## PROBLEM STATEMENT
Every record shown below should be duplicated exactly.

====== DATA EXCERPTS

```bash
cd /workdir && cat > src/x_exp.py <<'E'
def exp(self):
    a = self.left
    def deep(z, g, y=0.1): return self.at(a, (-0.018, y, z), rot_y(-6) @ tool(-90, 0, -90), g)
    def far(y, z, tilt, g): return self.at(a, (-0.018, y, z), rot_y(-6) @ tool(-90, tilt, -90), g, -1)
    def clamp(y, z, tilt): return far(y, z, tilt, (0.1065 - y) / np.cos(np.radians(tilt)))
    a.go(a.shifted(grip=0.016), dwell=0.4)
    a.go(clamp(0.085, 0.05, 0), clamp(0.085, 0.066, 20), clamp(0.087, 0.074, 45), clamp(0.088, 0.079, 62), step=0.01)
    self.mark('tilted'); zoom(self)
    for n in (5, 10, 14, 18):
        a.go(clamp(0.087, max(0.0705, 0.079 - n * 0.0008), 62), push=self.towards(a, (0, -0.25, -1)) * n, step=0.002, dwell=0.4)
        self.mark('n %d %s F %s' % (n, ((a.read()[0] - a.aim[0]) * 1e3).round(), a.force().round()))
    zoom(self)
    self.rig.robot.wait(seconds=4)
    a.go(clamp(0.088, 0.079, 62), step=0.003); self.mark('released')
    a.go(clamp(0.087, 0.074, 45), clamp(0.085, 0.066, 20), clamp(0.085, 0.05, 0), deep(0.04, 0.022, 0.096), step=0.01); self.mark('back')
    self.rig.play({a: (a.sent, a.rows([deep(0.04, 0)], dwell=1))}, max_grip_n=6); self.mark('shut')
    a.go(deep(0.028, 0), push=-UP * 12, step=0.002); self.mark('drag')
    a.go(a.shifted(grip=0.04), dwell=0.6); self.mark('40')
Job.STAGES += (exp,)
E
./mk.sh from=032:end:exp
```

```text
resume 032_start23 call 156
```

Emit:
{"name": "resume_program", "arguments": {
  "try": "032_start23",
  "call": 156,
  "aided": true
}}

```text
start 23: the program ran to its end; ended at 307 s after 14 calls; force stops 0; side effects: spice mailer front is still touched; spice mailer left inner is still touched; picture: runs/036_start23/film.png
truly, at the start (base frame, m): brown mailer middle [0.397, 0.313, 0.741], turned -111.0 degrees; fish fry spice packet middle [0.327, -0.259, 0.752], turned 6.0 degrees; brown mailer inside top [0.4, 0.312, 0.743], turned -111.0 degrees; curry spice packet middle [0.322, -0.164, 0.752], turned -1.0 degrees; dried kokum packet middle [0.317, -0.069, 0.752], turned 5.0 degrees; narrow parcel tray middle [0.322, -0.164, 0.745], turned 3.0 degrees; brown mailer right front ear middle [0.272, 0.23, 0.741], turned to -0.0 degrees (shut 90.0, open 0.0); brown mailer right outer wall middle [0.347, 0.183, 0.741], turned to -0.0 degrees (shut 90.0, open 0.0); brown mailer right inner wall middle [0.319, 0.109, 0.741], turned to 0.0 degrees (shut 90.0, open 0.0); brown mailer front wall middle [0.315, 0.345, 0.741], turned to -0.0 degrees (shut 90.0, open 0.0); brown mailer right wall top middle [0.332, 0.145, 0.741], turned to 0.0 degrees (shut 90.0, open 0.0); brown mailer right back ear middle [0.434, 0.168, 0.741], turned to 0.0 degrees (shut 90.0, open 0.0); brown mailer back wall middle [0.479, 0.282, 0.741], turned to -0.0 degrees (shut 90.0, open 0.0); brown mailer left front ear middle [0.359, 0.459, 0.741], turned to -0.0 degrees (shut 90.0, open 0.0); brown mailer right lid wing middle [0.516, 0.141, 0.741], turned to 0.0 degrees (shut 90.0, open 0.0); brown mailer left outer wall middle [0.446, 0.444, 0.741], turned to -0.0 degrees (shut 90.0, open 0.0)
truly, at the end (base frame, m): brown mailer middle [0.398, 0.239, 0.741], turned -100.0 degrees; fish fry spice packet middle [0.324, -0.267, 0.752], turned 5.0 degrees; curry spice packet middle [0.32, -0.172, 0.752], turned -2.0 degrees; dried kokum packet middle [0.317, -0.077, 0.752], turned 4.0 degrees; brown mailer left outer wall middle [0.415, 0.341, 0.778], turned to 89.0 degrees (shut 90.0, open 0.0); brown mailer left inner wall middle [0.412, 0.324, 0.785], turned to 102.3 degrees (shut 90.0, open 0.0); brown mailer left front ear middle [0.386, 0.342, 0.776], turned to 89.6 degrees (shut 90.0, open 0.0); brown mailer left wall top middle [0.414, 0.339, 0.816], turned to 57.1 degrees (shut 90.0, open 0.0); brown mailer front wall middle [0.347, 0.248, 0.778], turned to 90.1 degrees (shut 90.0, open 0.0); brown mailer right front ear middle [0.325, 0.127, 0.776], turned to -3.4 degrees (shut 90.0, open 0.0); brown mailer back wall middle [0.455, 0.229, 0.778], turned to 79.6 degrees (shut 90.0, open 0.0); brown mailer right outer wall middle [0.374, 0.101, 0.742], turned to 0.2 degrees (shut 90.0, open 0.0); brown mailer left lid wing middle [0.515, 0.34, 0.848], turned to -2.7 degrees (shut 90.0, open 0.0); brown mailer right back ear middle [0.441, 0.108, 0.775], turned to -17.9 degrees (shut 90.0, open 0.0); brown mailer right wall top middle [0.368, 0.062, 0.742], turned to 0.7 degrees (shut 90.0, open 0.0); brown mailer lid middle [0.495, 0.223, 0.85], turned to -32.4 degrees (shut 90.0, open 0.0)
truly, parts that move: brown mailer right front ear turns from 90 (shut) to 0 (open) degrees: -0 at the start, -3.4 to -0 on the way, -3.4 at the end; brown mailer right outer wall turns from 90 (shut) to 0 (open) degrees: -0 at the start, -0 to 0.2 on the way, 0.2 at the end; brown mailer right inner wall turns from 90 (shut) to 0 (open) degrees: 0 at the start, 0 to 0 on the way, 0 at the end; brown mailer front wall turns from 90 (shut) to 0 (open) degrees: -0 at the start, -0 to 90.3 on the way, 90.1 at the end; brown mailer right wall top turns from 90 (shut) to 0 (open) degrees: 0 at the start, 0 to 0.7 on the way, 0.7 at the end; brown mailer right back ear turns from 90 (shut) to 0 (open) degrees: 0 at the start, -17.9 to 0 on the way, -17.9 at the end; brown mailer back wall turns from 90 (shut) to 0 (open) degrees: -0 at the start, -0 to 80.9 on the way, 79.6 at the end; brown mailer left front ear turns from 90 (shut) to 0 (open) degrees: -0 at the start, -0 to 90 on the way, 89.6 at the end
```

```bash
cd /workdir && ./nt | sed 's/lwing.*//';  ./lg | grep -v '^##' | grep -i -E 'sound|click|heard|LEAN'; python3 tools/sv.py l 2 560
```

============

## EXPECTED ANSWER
```bash
cd /workdir && cat > src/x_exp.py <<'E'
def exp(self):
    a = self.left
    def deep(z, g, y=0.1): return self.at(a, (-0.018, y, z), rot_y(-6) @ tool(-90, 0, -90), g)
    def far(y, z, tilt, g): return self.at(a, (-0.018, y, z), rot_y(-6) @ tool(-90, tilt, -90), g, -1)
    def clamp(y, z, tilt): return far(y, z, tilt, (0.1065 - y) / np.cos(np.radians(tilt)))
    a.go(a.shifted(grip=0.016), dwell=0.4)
    a.go(clamp(0.085, 0.05, 0), clamp(0.085, 0.066, 20), clamp(0.087, 0.074, 45), clamp(0.088, 0.079, 62), step=0.01)
    self.mark('tilted'); zoom(self)
    for n in (5, 10, 14, 18):
        a.go(clamp(0.087, max(0.0705, 0.079 - n * 0.0008), 62), push=self.towards(a, (0, -0.25, -1)) * n, step=0.002, dwell=0.4)
        self.mark('n %d %s F %s' % (n, ((a.read()[0] - a.aim[0]) * 1e3).round(), a.force().round()))
    zoom(self)
    self.rig.robot.wait(seconds=4)
    a.go(clamp(0.088, 0.079, 62), step=0.003); self.mark('released')
    a.go(clamp(0.087, 0.074, 45), clamp(0.085, 0.066, 20), clamp(0.085, 0.05, 0), deep(0.04, 0.022, 0.096), step=0.01); self.mark('back')
    self.rig.play({a: (a.sent, a.rows([deep(0.04, 0)], dwell=1))}, max_grip_n=6); self.mark('shut')
    a.go(deep(0.028, 0), push=-UP * 12, step=0.002); self.mark('drag')
    a.go(a.shifted(grip=0.04), dwell=0.6); self.mark('40')
Job.STAGES += (exp,)
E
./mk.sh from=032:end:exp
```

```text
resume 032_start23 call 156
```

Emit:
{"name": "resume_program", "arguments": {
  "try": "032_start23",
  "call": 156,
  "aided": true
}}

```text
start 23: the program ran to its end; ended at 307 s after 14 calls; force stops 0; side effects: spice mailer front is still touched; spice mailer left inner is still touched; picture: runs/036_start23/film.png
truly, at the start (base frame, m): brown mailer middle [0.397, 0.313, 0.741], turned -111.0 degrees; fish fry spice packet middle [0.327, -0.259, 0.752], turned 6.0 degrees; brown mailer inside top [0.4, 0.312, 0.743], turned -111.0 degrees; curry spice packet middle [0.322, -0.164, 0.752], turned -1.0 degrees; dried kokum packet middle [0.317, -0.069, 0.752], turned 5.0 degrees; narrow parcel tray middle [0.322, -0.164, 0.745], turned 3.0 degrees; brown mailer right front ear middle [0.272, 0.23, 0.741], turned to -0.0 degrees (shut 90.0, open 0.0); brown mailer right outer wall middle [0.347, 0.183, 0.741], turned to -0.0 degrees (shut 90.0, open 0.0); brown mailer right inner wall middle [0.319, 0.109, 0.741], turned to 0.0 degrees (shut 90.0, open 0.0); brown mailer front wall middle [0.315, 0.345, 0.741], turned to -0.0 degrees (shut 90.0, open 0.0); brown mailer right wall top middle [0.332, 0.145, 0.741], turned to 0.0 degrees (shut 90.0, open 0.0); brown mailer right back ear middle [0.434, 0.168, 0.741], turned to 0.0 degrees (shut 90.0, open 0.0); brown mailer back wall middle [0.479, 0.282, 0.741], turned to -0.0 degrees (shut 90.0, open 0.0); brown mailer left front ear middle [0.359, 0.459, 0.741], turned to -0.0 degrees (shut 90.0, open 0.0); brown mailer right lid wing middle [0.516, 0.141, 0.741], turned to 0.0 degrees (shut 90.0, open 0.0); brown mailer left outer wall middle [0.446, 0.444, 0.741], turned to -0.0 degrees (shut 90.0, open 0.0)
truly, at the end (base frame, m): brown mailer middle [0.398, 0.239, 0.741], turned -100.0 degrees; fish fry spice packet middle [0.324, -0.267, 0.752], turned 5.0 degrees; curry spice packet middle [0.32, -0.172, 0.752], turned -2.0 degrees; dried kokum packet middle [0.317, -0.077, 0.752], turned 4.0 degrees; brown mailer left outer wall middle [0.415, 0.341, 0.778], turned to 89.0 degrees (shut 90.0, open 0.0); brown mailer left inner wall middle [0.412, 0.324, 0.785], turned to 102.3 degrees (shut 90.0, open 0.0); brown mailer left front ear middle [0.386, 0.342, 0.776], turned to 89.6 degrees (shut 90.0, open 0.0); brown mailer left wall top middle [0.414, 0.339, 0.816], turned to 57.1 degrees (shut 90.0, open 0.0); brown mailer front wall middle [0.347, 0.248, 0.778], turned to 90.1 degrees (shut 90.0, open 0.0); brown mailer right front ear middle [0.325, 0.127, 0.776], turned to -3.4 degrees (shut 90.0, open 0.0); brown mailer back wall middle [0.455, 0.229, 0.778], turned to 79.6 degrees (shut 90.0, open 0.0); brown mailer right outer wall middle [0.374, 0.101, 0.742], turned to 0.2 degrees (shut 90.0, open 0.0); brown mailer left lid wing middle [0.515, 0.34, 0.848], turned to -2.7 degrees (shut 90.0, open 0.0); brown mailer right back ear middle [0.441, 0.108, 0.775], turned to -17.9 degrees (shut 90.0, open 0.0); brown mailer right wall top middle [0.368, 0.062, 0.742], turned to 0.7 degrees (shut 90.0, open 0.0); brown mailer lid middle [0.495, 0.223, 0.85], turned to -32.4 degrees (shut 90.0, open 0.0)
truly, parts that move: brown mailer right front ear turns from 90 (shut) to 0 (open) degrees: -0 at the start, -3.4 to -0 on the way, -3.4 at the end; brown mailer right outer wall turns from 90 (shut) to 0 (open) degrees: -0 at the start, -0 to 0.2 on the way, 0.2 at the end; brown mailer right inner wall turns from 90 (shut) to 0 (open) degrees: 0 at the start, 0 to 0 on the way, 0 at the end; brown mailer front wall turns from 90 (shut) to 0 (open) degrees: -0 at the start, -0 to 90.3 on the way, 90.1 at the end; brown mailer right wall top turns from 90 (shut) to 0 (open) degrees: 0 at the start, 0 to 0.7 on the way, 0.7 at the end; brown mailer right back ear turns from 90 (shut) to 0 (open) degrees: 0 at the start, -17.9 to 0 on the way, -17.9 at the end; brown mailer back wall turns from 90 (shut) to 0 (open) degrees: -0 at the start, -0 to 80.9 on the way, 79.6 at the end; brown mailer left front ear turns from 90 (shut) to 0 (open) degrees: -0 at the start, -0 to 90 on the way, 89.6 at the end
```

```bash
cd /workdir && ./nt | sed 's/lwing.*//';  ./lg | grep -v '^##' | grep -i -E 'sound|click|heard|LEAN'; python3 tools/sv.py l 2 560
```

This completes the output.